O disco está cheio de participações muito bacanas, de gente daqui de SSa e daí de Feira. Como foi reunir essa galera em torno desse disco?

Pablues: Bicho, essas participações, nem eu mesmo acredito que conseguimos colocar tanta gente foda nesse disco. A ficha demorou de cair. Quando começaram a chegar as primeiras canções da mixagem pra gente aprovar, é que a coisa foi se tornando real. O primeiro foi Martin Mendonça, né? Broder dos tempos do Callypso e um cara que sempre tive um máximo respeito e também por ser um dos caras que leva a música até as últimas consequências. A gente sempre se fala, ele de lá e eu de cá, e trocamos algumas ideias. Uma vez o Casapronta fez um show com o projeto dele em Serrinha em 2018. Ele adorou o som da banda.

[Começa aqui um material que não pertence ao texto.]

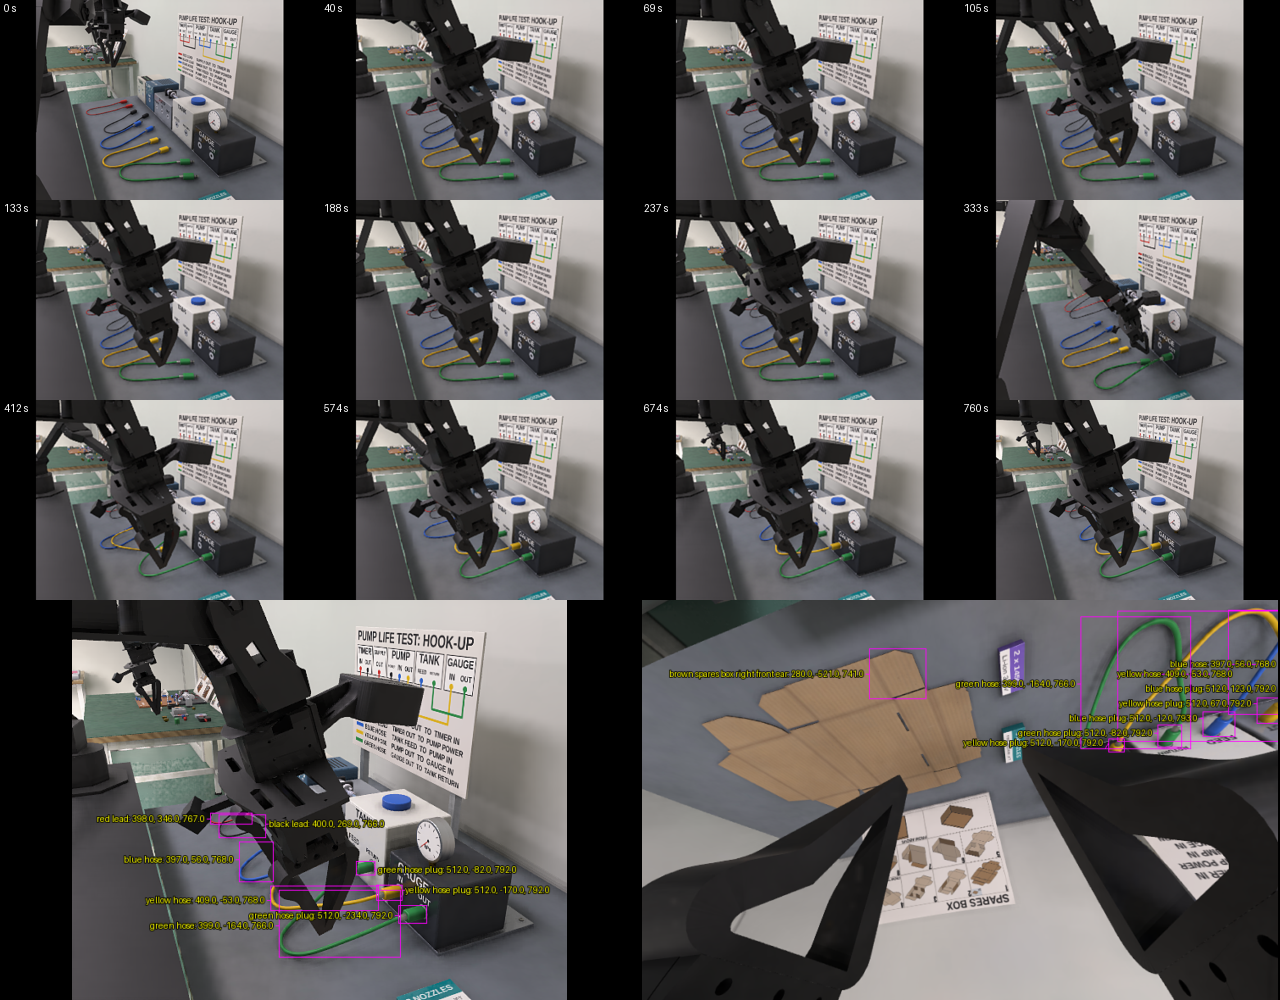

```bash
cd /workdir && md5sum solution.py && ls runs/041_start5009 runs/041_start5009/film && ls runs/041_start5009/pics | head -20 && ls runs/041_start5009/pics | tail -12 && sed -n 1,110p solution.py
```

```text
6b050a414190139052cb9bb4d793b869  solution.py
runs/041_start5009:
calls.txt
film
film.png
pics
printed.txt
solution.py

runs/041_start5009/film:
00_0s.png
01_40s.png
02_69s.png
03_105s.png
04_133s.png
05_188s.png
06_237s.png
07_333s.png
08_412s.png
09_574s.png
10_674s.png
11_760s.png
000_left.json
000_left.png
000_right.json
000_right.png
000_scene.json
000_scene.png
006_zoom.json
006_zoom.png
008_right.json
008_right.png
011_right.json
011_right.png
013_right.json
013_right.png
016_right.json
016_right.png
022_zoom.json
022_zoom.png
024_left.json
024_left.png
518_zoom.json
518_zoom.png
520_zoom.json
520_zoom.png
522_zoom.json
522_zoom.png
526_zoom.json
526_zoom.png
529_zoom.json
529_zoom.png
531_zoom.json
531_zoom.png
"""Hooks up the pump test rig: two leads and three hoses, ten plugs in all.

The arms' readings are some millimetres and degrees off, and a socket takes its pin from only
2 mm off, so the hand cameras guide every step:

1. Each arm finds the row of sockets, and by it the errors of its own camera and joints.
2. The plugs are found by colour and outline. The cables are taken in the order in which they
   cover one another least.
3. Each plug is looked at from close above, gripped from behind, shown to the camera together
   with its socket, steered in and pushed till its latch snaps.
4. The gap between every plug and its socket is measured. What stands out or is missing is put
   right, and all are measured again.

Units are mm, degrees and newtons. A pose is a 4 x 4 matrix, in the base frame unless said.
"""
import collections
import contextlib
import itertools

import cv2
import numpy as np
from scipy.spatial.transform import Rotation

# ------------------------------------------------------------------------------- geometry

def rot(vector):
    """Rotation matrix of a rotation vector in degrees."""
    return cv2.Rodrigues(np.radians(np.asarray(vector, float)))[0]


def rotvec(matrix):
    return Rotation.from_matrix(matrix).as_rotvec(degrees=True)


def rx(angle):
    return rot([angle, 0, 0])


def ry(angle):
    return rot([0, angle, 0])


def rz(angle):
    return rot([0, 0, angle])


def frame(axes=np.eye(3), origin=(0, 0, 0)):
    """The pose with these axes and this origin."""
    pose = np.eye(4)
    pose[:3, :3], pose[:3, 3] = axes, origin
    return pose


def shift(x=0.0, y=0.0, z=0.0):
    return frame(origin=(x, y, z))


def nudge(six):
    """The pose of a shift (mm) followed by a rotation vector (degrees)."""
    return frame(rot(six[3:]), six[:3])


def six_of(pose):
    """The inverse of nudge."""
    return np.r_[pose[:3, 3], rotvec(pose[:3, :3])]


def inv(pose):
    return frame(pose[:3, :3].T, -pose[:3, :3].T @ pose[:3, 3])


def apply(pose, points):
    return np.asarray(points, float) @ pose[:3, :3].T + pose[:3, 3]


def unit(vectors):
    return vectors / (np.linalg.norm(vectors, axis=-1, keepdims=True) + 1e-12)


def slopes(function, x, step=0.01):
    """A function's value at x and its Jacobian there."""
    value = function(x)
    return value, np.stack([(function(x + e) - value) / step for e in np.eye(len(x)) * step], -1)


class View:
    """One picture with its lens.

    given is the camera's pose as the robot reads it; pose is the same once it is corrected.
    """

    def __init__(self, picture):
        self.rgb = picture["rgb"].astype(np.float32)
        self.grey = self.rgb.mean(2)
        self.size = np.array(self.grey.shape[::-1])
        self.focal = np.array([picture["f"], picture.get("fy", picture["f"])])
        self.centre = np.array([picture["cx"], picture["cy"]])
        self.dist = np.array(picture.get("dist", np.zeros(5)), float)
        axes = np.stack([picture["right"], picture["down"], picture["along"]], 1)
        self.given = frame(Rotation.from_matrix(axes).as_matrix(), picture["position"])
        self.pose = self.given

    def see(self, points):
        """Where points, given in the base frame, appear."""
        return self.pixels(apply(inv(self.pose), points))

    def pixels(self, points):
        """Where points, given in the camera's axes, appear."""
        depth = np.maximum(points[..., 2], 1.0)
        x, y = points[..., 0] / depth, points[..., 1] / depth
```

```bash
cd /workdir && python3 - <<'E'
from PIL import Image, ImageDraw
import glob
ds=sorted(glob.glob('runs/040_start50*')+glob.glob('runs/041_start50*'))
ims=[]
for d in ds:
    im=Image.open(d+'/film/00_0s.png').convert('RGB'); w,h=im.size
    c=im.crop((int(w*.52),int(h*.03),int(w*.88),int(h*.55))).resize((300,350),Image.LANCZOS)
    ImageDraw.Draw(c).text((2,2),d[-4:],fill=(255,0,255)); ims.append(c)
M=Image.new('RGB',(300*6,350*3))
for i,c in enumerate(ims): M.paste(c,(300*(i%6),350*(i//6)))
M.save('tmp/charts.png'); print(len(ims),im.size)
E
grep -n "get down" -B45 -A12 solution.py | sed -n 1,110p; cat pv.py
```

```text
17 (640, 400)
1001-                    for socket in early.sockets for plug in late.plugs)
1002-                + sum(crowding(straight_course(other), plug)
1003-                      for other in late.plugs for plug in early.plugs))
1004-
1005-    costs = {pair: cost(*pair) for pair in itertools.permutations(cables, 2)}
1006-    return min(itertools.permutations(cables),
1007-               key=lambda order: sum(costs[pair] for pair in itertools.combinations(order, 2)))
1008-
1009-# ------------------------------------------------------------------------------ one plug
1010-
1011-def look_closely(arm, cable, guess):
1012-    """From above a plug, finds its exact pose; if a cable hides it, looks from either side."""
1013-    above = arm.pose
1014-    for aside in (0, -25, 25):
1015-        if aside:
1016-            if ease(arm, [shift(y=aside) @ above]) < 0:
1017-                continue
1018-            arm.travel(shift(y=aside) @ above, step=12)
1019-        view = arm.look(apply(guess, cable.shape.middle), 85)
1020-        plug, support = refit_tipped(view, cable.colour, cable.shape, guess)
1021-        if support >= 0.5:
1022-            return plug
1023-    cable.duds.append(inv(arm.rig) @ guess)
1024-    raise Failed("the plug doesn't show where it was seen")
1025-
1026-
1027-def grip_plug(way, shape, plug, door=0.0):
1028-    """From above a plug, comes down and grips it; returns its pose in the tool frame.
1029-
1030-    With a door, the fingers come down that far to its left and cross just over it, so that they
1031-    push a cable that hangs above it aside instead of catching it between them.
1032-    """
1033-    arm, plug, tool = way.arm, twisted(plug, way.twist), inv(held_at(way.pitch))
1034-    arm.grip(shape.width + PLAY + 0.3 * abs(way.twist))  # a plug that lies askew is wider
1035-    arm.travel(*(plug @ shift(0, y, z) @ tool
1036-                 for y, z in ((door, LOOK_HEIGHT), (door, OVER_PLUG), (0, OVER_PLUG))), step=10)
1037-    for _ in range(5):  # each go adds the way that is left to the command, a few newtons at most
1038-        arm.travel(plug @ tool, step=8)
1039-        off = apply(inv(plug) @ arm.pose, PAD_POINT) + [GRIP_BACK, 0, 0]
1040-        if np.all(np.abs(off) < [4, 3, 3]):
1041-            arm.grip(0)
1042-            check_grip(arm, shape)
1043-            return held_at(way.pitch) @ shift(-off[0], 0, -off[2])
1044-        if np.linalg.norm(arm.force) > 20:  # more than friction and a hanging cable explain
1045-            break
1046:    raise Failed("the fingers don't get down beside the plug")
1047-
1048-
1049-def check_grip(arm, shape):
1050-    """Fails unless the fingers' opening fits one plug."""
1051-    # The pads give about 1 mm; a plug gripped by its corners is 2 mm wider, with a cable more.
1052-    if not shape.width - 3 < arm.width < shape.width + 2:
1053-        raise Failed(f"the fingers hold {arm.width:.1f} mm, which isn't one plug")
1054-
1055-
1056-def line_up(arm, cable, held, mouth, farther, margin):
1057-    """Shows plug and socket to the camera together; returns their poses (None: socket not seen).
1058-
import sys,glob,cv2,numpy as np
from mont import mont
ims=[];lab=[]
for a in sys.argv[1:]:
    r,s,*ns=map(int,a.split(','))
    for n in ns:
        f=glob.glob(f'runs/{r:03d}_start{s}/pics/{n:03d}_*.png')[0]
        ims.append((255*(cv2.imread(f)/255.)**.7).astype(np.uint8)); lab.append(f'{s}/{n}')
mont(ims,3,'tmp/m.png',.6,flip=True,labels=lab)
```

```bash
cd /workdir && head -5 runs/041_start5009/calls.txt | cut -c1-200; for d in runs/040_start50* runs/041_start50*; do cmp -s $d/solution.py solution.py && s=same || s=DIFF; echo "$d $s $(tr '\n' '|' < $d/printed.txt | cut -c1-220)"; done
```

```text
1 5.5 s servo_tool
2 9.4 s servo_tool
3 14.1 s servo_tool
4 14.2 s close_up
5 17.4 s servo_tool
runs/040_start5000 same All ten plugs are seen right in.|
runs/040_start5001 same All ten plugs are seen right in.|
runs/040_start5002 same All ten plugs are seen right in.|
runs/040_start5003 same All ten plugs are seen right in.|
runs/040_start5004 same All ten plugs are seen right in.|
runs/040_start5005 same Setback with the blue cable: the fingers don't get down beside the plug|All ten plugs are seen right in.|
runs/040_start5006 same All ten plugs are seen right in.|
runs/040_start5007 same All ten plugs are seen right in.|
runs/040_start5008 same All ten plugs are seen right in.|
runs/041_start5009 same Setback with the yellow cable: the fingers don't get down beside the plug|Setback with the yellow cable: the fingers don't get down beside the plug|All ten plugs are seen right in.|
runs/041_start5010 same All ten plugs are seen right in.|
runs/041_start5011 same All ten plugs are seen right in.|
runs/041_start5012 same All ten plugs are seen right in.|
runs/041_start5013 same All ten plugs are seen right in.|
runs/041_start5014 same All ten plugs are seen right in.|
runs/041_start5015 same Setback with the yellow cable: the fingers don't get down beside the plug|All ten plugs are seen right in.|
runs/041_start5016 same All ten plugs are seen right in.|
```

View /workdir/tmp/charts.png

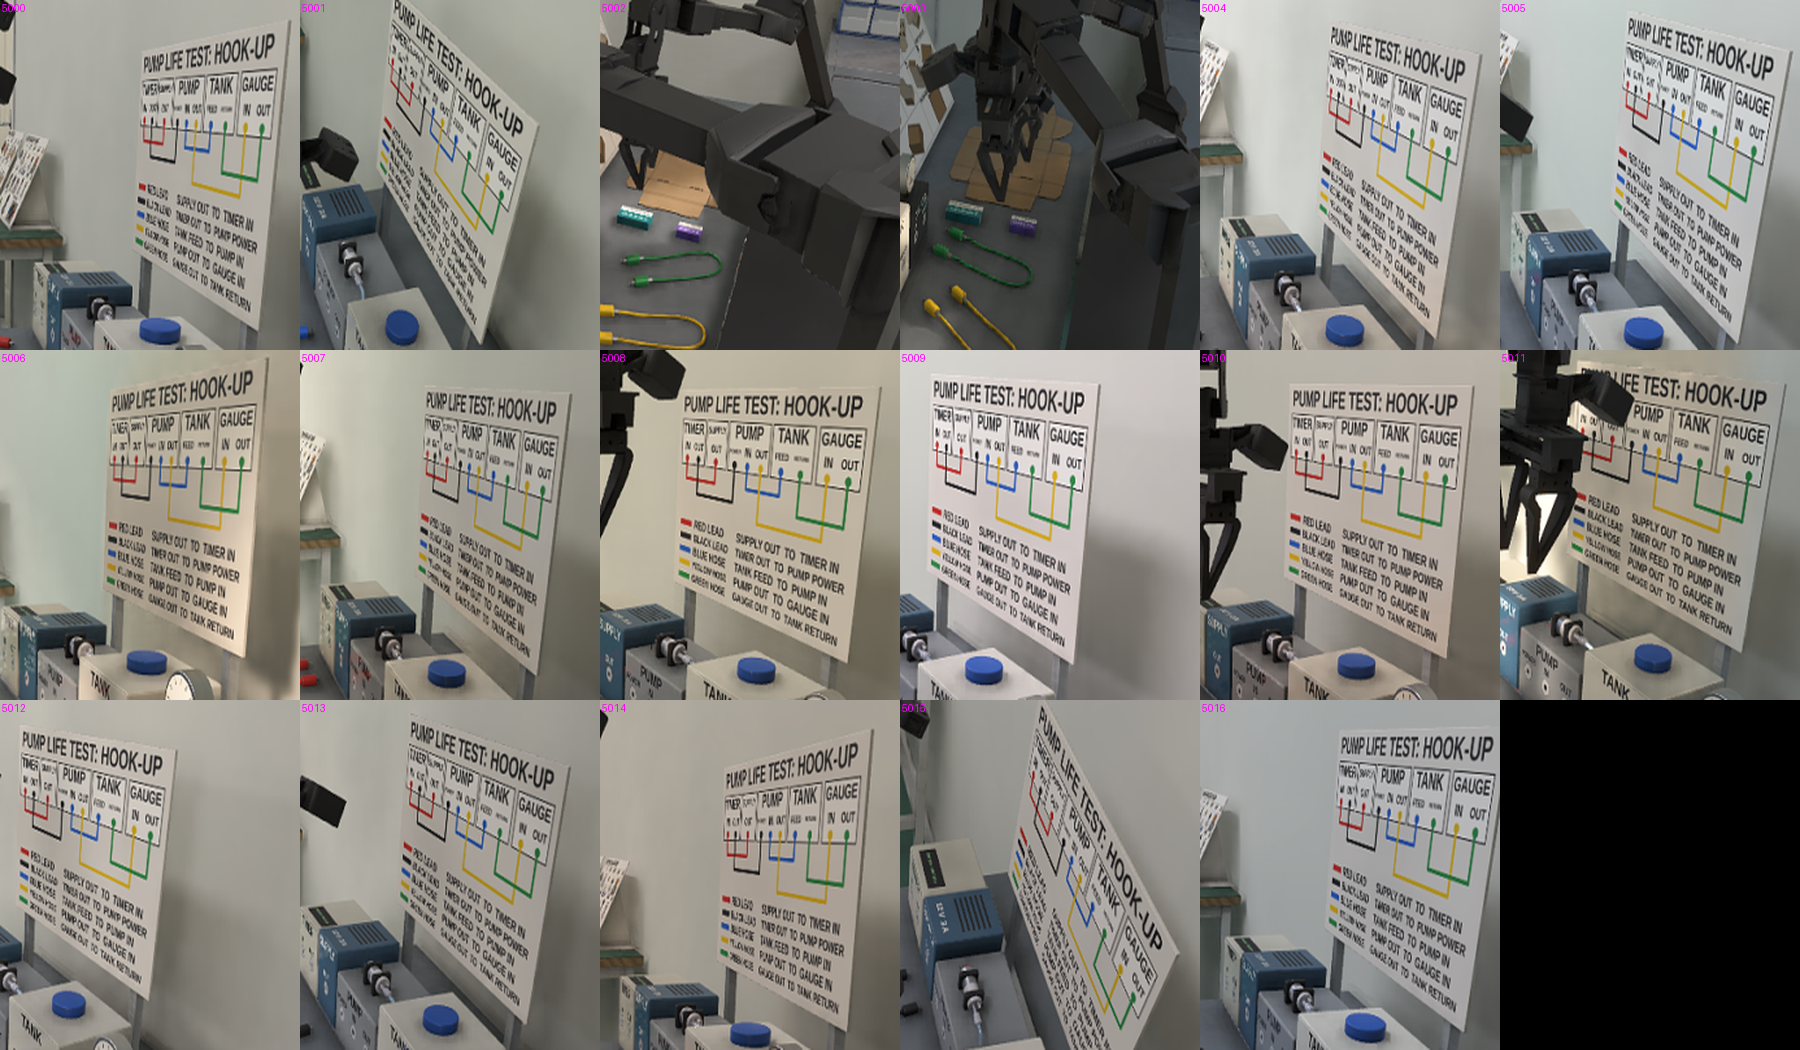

Daí convidar pra fazer a guitarra em “o visitante de carvão”, foi fácil. Gravou de lá de Sampa e me mandou. Ficou foda. Aí pensei em convidar uma galera, cada um pra cada música. Pow, foi loucura, mas deu tudo certo. Julio Caldas no banjo e bandolin, Pedro Pondé e sua “calma pra recomeçar”, sangue bom. Roça Sound, o novo fenômeno de Feira de Santana com seu sound e seu “mete dança”, putz, ficaram foda as participações. Juli, uma menina aqui de Feira também, que vai aparecer pra geral muito brevemente, participa em “Não tem mais volta”, um mix dicotômico, o hard e o suave, falando do encontro das vozes. Ficou linda a canção. Muitos amigos ainda participam e cada um deixou sua marca e nos apontou possibilidades para com nossa música. Muito aprendizado envolvido e principalmente, muita amizade e respeito. Sou muito grato a todxs que dedicaram um tempo pra visitar o Casapronta no disco. Véi, você num tem noção, é muita gente “bala” nesse disco e em todo o processo. Jera Cravo mixou o bagulho, imagina? O cara manda super bem. Grande amigo. Eu tenho um amigo no Canadá rsrsrs. Eu sinceramente não esperava ter essa galera no disco, não. Mas cada convite foi aceito de bate pronto, e vieram, vieram bonito. Muito feliz em poder ser respeitado por toda essa galera, e isso é saber que nossa história no meio da música vale o quanto pesa, e ter parceiros assim, como o Casapronta tem é bom demais. A palavra chave é: felicidade.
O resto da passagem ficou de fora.